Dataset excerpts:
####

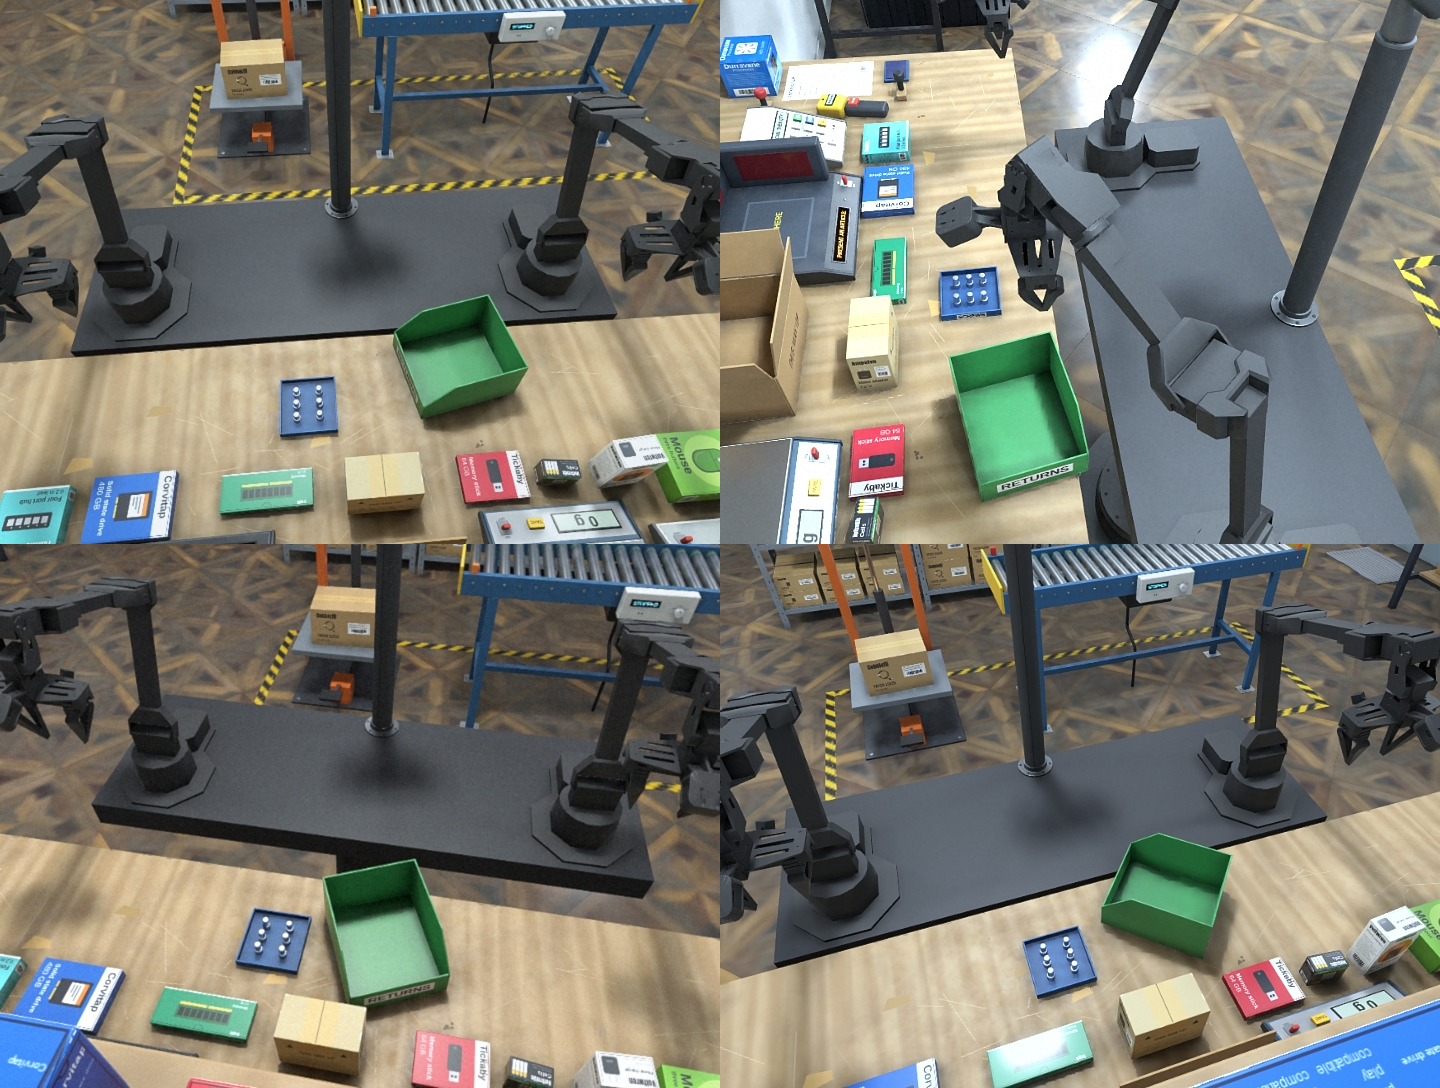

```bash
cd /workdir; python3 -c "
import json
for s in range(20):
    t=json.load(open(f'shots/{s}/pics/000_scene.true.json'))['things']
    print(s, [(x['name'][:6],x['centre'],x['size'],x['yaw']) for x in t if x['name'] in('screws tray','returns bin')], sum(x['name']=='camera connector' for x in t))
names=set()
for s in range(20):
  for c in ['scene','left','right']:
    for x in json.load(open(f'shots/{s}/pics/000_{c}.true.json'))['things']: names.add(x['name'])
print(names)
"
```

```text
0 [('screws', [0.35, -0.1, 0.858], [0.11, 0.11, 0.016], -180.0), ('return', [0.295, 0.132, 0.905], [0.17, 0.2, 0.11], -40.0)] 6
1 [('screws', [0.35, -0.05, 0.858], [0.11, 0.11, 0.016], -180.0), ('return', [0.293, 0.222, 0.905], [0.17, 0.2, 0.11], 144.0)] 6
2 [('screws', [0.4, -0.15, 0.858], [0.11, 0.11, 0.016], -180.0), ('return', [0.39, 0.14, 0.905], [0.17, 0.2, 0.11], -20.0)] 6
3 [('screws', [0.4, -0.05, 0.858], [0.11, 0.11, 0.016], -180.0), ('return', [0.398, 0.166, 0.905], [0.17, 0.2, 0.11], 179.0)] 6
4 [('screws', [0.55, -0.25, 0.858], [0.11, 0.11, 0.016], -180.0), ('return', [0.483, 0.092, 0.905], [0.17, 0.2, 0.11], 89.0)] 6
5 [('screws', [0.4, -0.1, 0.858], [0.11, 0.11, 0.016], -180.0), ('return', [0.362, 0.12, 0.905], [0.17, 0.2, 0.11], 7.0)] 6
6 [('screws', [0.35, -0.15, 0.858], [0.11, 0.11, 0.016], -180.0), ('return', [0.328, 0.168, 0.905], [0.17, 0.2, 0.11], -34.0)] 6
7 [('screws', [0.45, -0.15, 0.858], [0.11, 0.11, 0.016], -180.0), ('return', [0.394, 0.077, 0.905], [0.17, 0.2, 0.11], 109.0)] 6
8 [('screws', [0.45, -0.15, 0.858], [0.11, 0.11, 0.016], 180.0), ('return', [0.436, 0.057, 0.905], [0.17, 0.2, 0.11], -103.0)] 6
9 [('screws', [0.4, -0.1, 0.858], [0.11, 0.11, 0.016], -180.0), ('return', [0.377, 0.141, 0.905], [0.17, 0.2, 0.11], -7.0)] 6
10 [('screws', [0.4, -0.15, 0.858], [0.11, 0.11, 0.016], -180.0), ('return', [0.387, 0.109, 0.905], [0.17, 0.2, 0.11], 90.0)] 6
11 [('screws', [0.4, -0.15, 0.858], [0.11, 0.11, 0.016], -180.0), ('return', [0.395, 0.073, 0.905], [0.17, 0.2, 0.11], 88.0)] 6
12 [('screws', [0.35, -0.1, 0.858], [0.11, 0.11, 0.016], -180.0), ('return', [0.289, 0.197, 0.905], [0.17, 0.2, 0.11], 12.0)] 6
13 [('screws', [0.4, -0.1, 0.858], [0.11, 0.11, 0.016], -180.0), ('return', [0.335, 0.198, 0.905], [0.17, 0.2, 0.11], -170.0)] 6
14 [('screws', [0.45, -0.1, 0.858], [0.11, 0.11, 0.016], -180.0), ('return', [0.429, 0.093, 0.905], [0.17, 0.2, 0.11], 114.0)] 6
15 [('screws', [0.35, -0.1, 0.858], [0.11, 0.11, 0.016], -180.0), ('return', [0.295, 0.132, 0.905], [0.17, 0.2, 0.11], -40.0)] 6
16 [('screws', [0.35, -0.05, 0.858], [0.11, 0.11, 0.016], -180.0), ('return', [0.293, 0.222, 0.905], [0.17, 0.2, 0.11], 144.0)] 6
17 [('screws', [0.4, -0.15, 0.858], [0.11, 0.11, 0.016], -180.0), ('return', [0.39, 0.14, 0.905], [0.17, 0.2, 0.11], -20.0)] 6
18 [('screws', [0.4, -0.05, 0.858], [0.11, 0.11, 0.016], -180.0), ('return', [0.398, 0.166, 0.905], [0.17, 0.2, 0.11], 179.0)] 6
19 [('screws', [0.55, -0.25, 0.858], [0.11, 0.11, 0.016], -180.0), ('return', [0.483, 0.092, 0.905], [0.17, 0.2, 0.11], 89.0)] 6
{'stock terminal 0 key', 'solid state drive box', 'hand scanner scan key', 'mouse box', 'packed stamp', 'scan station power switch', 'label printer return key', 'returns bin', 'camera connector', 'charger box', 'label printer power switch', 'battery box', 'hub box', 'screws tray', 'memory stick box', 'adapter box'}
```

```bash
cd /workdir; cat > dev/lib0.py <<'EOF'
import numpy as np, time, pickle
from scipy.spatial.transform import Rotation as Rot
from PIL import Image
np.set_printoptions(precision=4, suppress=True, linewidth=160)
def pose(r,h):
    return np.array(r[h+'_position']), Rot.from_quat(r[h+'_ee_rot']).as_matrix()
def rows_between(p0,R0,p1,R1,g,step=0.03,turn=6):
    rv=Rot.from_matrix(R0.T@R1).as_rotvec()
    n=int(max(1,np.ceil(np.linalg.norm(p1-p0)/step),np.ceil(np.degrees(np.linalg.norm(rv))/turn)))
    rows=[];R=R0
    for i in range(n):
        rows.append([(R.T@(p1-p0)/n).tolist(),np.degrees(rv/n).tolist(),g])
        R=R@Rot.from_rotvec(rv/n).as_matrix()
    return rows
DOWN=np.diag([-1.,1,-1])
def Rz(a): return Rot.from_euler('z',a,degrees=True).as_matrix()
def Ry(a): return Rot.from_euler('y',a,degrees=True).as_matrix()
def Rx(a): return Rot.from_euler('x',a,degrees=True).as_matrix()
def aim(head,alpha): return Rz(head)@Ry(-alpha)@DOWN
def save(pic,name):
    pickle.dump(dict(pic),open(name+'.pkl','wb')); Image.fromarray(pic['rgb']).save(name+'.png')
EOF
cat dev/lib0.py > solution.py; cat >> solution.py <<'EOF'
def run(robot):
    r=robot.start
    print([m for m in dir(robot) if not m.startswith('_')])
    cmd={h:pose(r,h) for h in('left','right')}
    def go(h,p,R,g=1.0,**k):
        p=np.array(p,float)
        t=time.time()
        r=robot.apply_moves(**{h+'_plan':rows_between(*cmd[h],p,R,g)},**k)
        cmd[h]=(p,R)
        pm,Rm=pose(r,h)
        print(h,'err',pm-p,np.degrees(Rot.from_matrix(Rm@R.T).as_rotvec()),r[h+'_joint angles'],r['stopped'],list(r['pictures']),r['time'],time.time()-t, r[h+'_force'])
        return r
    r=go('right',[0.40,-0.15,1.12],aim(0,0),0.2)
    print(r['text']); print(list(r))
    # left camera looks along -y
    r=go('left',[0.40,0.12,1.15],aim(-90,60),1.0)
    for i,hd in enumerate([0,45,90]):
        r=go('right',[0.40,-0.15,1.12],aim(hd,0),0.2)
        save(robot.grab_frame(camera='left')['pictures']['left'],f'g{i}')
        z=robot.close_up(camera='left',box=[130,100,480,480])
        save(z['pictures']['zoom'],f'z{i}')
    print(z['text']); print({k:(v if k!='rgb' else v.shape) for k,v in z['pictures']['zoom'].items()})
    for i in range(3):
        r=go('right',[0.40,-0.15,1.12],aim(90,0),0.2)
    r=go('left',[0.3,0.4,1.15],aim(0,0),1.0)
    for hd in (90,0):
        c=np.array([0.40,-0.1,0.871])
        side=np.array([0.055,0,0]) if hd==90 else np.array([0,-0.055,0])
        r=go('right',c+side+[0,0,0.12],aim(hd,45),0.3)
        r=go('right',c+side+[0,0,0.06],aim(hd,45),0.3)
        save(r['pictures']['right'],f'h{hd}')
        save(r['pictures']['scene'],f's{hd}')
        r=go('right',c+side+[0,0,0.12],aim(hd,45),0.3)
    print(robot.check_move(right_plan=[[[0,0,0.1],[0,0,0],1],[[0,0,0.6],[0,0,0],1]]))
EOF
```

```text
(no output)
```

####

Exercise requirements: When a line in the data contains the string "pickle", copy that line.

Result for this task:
import numpy as np, time, pickle
    pickle.dump(dict(pic),open(name+'.pkl','wb')); Image.fromarray(pic['rgb']).save(name+'.png')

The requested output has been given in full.